Джун. Когда снова туда поедешь?
Барри. Скоро, примерно через часок. Нужно набраться мужества.
Джун. Я думаю о тебе. Все время.
Барри. А я это чувствую?
Джун. Тебе лучше знать.
Барри. Пожалуй.
Джун. Когда вернешься?
Барри. Послезавтра.
Джун. Звонит массажист. Мурлыкаю, предвкушая удовольствие.
Барри. До скорого. Может, вечерком напишу.
Джун. Пока.
Некоторое время еще я лазил по Сети в поисках сайтов, посвященных этим местам, — Виддерну, Хайльбронну и Мекмюлю, но ничего интереснее адресов средних школ, рекламы и информации для туристов мне на глаза не попалось. Потом открыл свой ящик электронной почты.
Меня ждало письмо от Карела. Он писал, что на следующий день вечером, в хорошем настроении и нарядившись в лучший костюм, я должен приехать в «Лобби», чтобы оказать ему моральную поддержку. Конечно, бар будет полон и так, если придут все, кто собирался, но на всякий случай он повесил пару рекламных плакатов и дал объявление в «Берлинер цайтунг». «Никаких отговорок, ты нужен мне. Карел», — заканчивалось письмо.

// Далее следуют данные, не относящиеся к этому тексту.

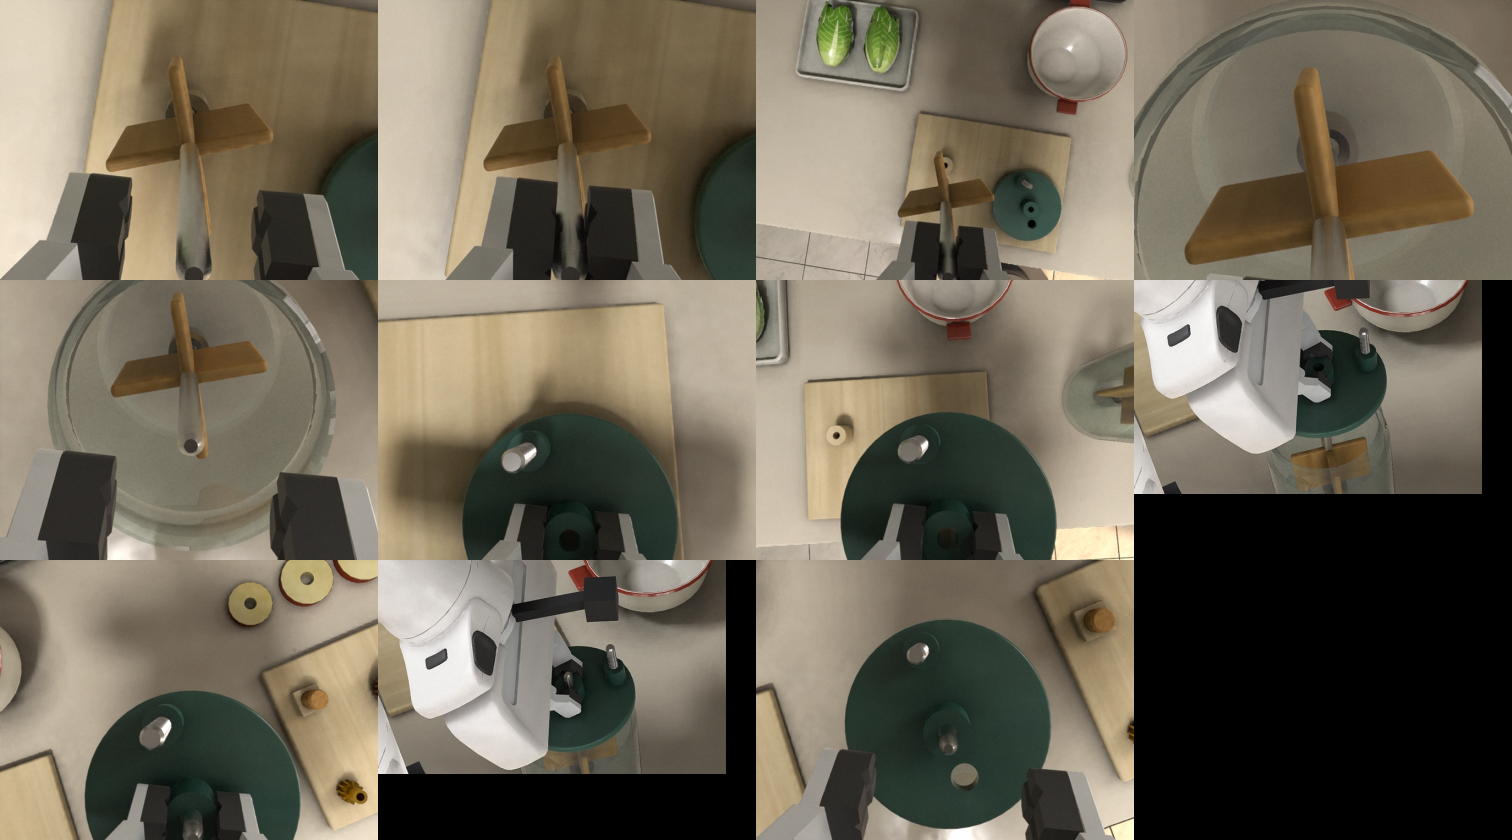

Он хорошо меня знал. Отговорка у меня была. Мне хотелось заехать в Тюбинген и поблагодарить врача, который быстро и хорошо меня прооперировал. Ну хоть бутылку преподнести ему, что ли. Я решил это сделать еще много месяцев назад, а сейчас как раз подвернулась возможность. К Карелу-то в бар всегда успею попасть.
* * *
Наверное, это и вправду был Матиас. Могила Шейри находилась как раз там, где я его видел. Среди разноцветных анютиных глазок бронзовая плита, на которой написано:
Сандра Штейле
19 апреля 1971–17 сентября 1999
А в самом углу — маленький розовый куст. Я вырвал куст с корнем.
На его месте осталась ямка — темное пятно на ярком фоне. Нужно было чем-то его закрыть. Я огляделся в поисках кладбищенской цветочной лавки. Но ее не было, только часовня с пристроенным сарайчиком для инвентаря.
Я посидел немного возле могилы, пытаясь представить, что вот здесь, прямо подо мной, на двухметровой глубине, лежат останки Шейри. То, чего я касался и что желал, как раз сейчас претерпевает процесс разложения, который продлится еще не один год. Органическая масса в тошнотворном состоянии. И я не отгонял эти мысли, а, напротив, призывал. Держался за них так, словно они могли защитить меня, заглушить что-то, чего я не хотел слышать. Не могу вынести. Казалось, вот-вот хлынут слезы, но их не было.
Потом я опустился на колени прямо на посыпанную гравием дорожку и почувствовал, что от одного вида голой земли среди бесстрастно-невозмутимых анютиных глазок меня мутит. Придется ехать в город и искать цветочный магазин, чтобы заделать ямку. Это стало вдруг самым главным. Потом мне, возможно, удастся все же поговорить с Шейри, рассказать, что я приехал сюда на «белом коне», дабы избавить ее могилу от дара убийцы, пообещать, что поеду во Флоренцию — в память о ней, не объясняя, зачем я приехал на самом деле: попрощаться или поклясться в вечной верности.